Gina Alvarez and Stefan Boublil are storytellers. The couple, cofounders of New York City design agency The Apartment, delve into clients' lives, grilling them about their routines, their travels, and their desires, then figure out how to translate the insights into livable 3-D spaces. But when it came to designing their own place—they bought their SoHo loft in 1999, before having kids—the process was less rigorous, more improvised. "There were two things I really wanted in life—a swing and a slide," says Boublil, 38, only half jokingly: Now a metal swing hangs from the living-room ceiling (he's still hoping for that slide).
When their son, Zoel (a.k.a. Zo, now 5), and daughter, Leeloo (now 16 months), came along, the space just continued to evolve, becoming a playful, ever-morphing mixture of kids' things, IKEA standbys, and high-design pieces, many of which came from the shop the couple used to run. Before The Apartment became the design engine it is today (it handles branding, interior design, and architecture), it was a furniture-and-housewares store that was laid out like an apartment. Everything was for sale, from the bed to the sandwiches in the refrigerator to the refrigerator itself. Customers were encouraged to linger. "You could come take a nap if you wanted to," says Boublil. It was retail as theater.
These days, home is where the drama takes place. As Leeloo stacks blocks and demolishes them, Zo, dressed in a policeman's hat, chases bad guys. Their parents, meanwhile, alternate between French, Spanish, and English as they speak to them (Boublil grew up in Paris; Alvarez, 37, is Cuban-American). Boublil points out that their loft "is essentially a two-bedroom," albeit one with a supersize living space divided into four quadrants. There's the main seating area, which includes Boublil's collection of racy French cartoons and, on the far side of what the family refers to as "the garden" (because of the Oscar the Grouch–green shag rug), a fireplace and a regal Louis XIV chair upholstered in pink silk.
Across the room is the home theater, where three unobtrusive speakers mounted onto the brick wall face an extradeep sofa and a projector. When it's showtime—sometimes they'll watch a cartoon from Boublil's assortment of Looney Tunes classics, and Zo recently saw Star Wars for the first time—a screen unfurls from the ceiling.
The loft's epicenter is the kitchen-dining space, which features a long table for 12 to accommodate frequent dinner parties. Guests or no guests, the family tries to eat dinner together every night, which means that the hours between 6 and 8 p.m. are, says Alvarez, "crazy." Most meals are prepared with Zo as sous-chef—especially when the menu includes "Grinch soup," a concoction of only-green vegetables.

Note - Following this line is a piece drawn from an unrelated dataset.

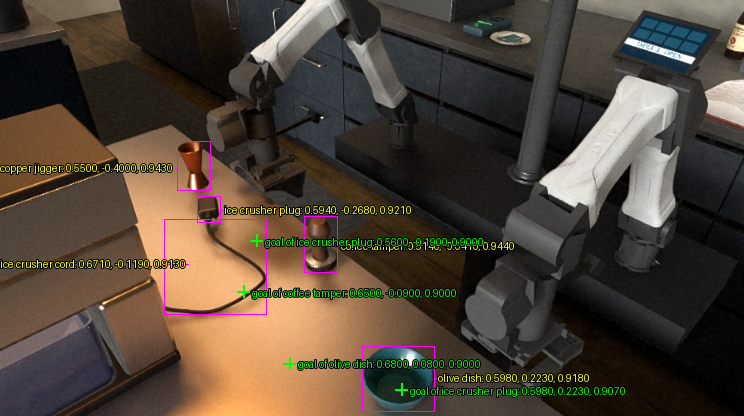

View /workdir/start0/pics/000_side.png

In the fourth quadrant is the kids' space. Since this play "room" is right between the kitchen and the main seating area, Alvarez and Boublil can always keep tabs on the children without hovering over them. Getting used to lots of toys in the living space, rather than relegating them to the kids' shared bedroom, however, has taken some adjustment. "We fought with that a little," Boublil admits. "But it's more important for the kids to be here and in the mix."
Also, "it's Zo's personality," Alvarez adds. "He loves adults and adult conversation more than he likes to be in his room with his toys. He talks about our friends like they're his."
Many of the furnishings and artworks throughout the loft have pedigrees—even in the kids' bedroom, where the couple have hung an Ingo Maurer chandelier and a Stephane Barroux painting of a slightly menacing face. But Alvarez and Boublil aren't precious about their possessions. No one flinched, for instance, when Leeloo took a crayon to the Marcel Breuer nesting tables. "We created The Apartment so that people would become comfortable with design," Boublil says. "We didn't want to worship it."
After their family grew to four, Alvarez and Boublil considered moving so that each of their children could have a room. They even bought a 7,000-square-foot space in an old YMCA building and turned what had formerly been the basketball courts into a majestic triplex. But they ended up deciding to sell it and stay where they were. Surveying the loft, Boublil acknowledges that the place tells a story he had never thought of. "If I had planned this space, it would have been more streamlined—more monochromatic," he says. "But this is a lot more like life."